You might one day be able to replace your hard drive with a storage device made out of DNA, and it could be a long-lasting way to store information.
Key Takeaways
- Researchers have found a way to expand the ability of DNA to hold information. It’s part of an effort to use DNA for computer data storage. Data held in DNA storage could potentially be retrievable after thousands of years.
Researchers recently devised a method to expand DNA’s data storage by artificially extending the DNA alphabet. It’s part of a broad effort to use DNA to hold computer information.
“DNA is 1 million times denser than the densest mainstream digital storage device,” Luis Ceze, a computer science and engineering professor who studies DNA storage at the University of Washington, told Lifewire in an email interview.
Long-Lasting Storage
DNA contains four chemicals—adenine, guanine, cytosine, and thymine—often referred to by the initials A, G, C, and T. They form the famed double helix into combinations that scientists can decode or sequence. The researchers expanded DNA’s already broad capacity for information storage by adding seven synthetic nucleobases to the existing four-letter lineup.
“Imagine the English alphabet,” Kasra Tabatabaei, a researcher at the Beckman Institute for Advanced Science and Technology and a co-author on this study, said in a news release. “If you only had four letters to use, you could only create so many words. If you had the full alphabet, you could produce limitless word combinations. That’s the same with DNA. Instead of converting zeroes and ones to A, G, C, and T, we can convert zeroes and ones to A, G, C, T, and the seven new letters in the storage alphabet.”
The research team was the first to use chemically modified nucleotides for information storage in DNA, but they had to find a new way to interpret it. They combined machine learning and artificial intelligence (AI) to develop a DNA sequence readout processing method to detect modified chemicals from natural ones.
“We tried 77 different combinations of the 11 nucleotides, and our method was able to differentiate each of them perfectly,” Chao Pan, a graduate student at the University of Illinois Urbana-Champaign and a co-author on this study, said in the news release. “The deep learning framework as part of our method to identify different nucleotides is universal, which enables the generalizability of our approach to many other applications.”
One point in DNA’s favor as a storage medium is its durability. “Think 1000s of years—remember the ancient DNA that’s been found,” Ceze said.
Scientists can sequence fossilized strands to uncover genetic histories and breathe life into long-lost landscapes.

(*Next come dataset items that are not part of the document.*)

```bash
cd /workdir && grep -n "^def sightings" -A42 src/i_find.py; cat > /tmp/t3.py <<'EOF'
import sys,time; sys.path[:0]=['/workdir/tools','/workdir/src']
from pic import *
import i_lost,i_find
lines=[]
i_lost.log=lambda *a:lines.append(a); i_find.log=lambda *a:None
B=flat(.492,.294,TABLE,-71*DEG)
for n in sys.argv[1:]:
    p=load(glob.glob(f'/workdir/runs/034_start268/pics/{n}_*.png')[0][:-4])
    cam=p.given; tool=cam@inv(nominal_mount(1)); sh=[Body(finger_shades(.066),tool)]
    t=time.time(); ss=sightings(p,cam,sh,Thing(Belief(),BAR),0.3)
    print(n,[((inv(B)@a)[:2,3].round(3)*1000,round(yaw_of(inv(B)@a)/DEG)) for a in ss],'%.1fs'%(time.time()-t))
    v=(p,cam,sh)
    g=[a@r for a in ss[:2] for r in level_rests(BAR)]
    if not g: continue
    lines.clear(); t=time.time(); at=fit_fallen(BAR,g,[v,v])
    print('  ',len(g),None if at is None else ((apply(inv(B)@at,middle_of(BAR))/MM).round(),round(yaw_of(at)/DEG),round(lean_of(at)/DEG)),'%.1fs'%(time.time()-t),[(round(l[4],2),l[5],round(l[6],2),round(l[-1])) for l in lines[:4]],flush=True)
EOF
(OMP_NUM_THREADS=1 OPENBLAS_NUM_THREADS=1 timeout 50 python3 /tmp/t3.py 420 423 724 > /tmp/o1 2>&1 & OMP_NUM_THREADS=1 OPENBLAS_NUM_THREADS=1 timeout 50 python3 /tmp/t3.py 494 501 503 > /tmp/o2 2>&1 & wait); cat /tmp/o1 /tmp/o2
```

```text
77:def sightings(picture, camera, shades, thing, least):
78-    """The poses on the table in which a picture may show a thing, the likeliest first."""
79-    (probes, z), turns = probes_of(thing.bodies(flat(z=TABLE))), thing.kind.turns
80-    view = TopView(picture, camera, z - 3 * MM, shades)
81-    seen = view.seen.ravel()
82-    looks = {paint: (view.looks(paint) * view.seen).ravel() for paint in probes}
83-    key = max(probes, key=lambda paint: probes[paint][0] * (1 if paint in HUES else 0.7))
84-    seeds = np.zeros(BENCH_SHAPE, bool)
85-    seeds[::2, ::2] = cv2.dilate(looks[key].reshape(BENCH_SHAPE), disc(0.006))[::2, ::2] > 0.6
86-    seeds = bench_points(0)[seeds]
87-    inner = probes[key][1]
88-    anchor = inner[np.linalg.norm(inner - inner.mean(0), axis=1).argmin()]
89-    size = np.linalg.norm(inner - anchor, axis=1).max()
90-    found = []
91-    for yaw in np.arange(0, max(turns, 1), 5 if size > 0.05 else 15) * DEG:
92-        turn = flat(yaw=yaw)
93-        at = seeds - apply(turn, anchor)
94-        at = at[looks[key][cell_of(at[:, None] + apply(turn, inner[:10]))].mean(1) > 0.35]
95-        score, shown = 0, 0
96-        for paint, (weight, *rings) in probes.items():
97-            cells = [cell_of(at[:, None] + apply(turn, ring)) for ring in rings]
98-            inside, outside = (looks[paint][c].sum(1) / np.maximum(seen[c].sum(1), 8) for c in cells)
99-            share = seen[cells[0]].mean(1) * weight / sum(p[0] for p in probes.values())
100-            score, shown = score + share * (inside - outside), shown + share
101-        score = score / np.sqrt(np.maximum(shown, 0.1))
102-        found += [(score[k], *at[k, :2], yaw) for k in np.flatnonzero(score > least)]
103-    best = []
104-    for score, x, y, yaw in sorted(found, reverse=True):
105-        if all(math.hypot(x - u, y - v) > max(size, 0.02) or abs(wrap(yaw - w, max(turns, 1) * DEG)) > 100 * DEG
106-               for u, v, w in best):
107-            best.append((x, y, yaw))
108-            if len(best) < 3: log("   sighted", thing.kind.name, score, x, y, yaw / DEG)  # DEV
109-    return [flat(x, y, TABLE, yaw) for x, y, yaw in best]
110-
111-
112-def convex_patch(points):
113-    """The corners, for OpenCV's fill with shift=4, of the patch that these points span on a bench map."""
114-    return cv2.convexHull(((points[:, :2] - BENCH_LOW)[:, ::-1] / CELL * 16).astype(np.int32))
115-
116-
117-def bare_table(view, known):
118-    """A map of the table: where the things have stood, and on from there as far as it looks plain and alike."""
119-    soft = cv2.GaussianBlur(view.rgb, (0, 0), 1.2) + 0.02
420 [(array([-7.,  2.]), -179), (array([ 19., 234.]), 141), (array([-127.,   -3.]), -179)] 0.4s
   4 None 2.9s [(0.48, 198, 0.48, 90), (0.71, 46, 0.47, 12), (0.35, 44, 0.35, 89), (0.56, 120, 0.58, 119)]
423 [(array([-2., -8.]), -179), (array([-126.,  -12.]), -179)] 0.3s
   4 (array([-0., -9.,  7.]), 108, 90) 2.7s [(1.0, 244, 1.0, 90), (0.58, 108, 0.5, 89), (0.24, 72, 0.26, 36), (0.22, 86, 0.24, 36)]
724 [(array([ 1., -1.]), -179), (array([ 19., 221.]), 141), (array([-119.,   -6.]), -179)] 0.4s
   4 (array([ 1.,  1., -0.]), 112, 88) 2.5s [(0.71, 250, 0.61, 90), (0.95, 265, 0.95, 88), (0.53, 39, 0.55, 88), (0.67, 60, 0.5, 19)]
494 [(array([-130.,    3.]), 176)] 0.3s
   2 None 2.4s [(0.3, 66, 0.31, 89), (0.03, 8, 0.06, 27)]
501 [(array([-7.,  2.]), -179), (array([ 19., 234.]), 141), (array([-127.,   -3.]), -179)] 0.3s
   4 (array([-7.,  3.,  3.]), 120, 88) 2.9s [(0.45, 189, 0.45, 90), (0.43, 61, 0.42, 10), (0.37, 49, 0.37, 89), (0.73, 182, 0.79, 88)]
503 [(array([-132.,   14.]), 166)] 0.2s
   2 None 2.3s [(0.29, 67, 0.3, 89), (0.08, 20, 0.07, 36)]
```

DNA will never become obsolete.
“At a time when we are facing unprecedented climate challenges, the importance of sustainable storage technologies cannot be overestimated,” Olgica Milenkovic, a professor of electrical and computer engineering and a co-author of the study, said in the news release. “New, green technologies for DNA recording are emerging that will make molecular storage even more important in the future.”
Storing All Our Stuff
DNA could be the perfect place to keep humanity’s burgeoning data. A recent report estimates that in 2020, people generated data equivalent to 400 billion terabytes or 40 ‘shoeboxes’ of DNA data storage.
The practice of storing your info on DNA is getting closer to reality. “For storage of small valuable data, DNA is viable today—think 100s of MBs,” Ceze said.
Fifteen tech companies and institutions last year formed an alliance to advance DNA data storage. Microsoft said it had demonstrated a fully automated system capable of storing and retrieving data from DNA; the company has also stored 1GB of data in DNA and recovered it.
But Ceze predicts that it will be five to 10 years before DNA can compete with mainstream backup solutions like optical hard drives. The last three years have seen an explosion of interest in the technology,
“DNA will never become obsolete,” Ceze said. “There is a natural ‘air gap,’ which is desirable for security. [But] these are very desirable properties for long-term storage.”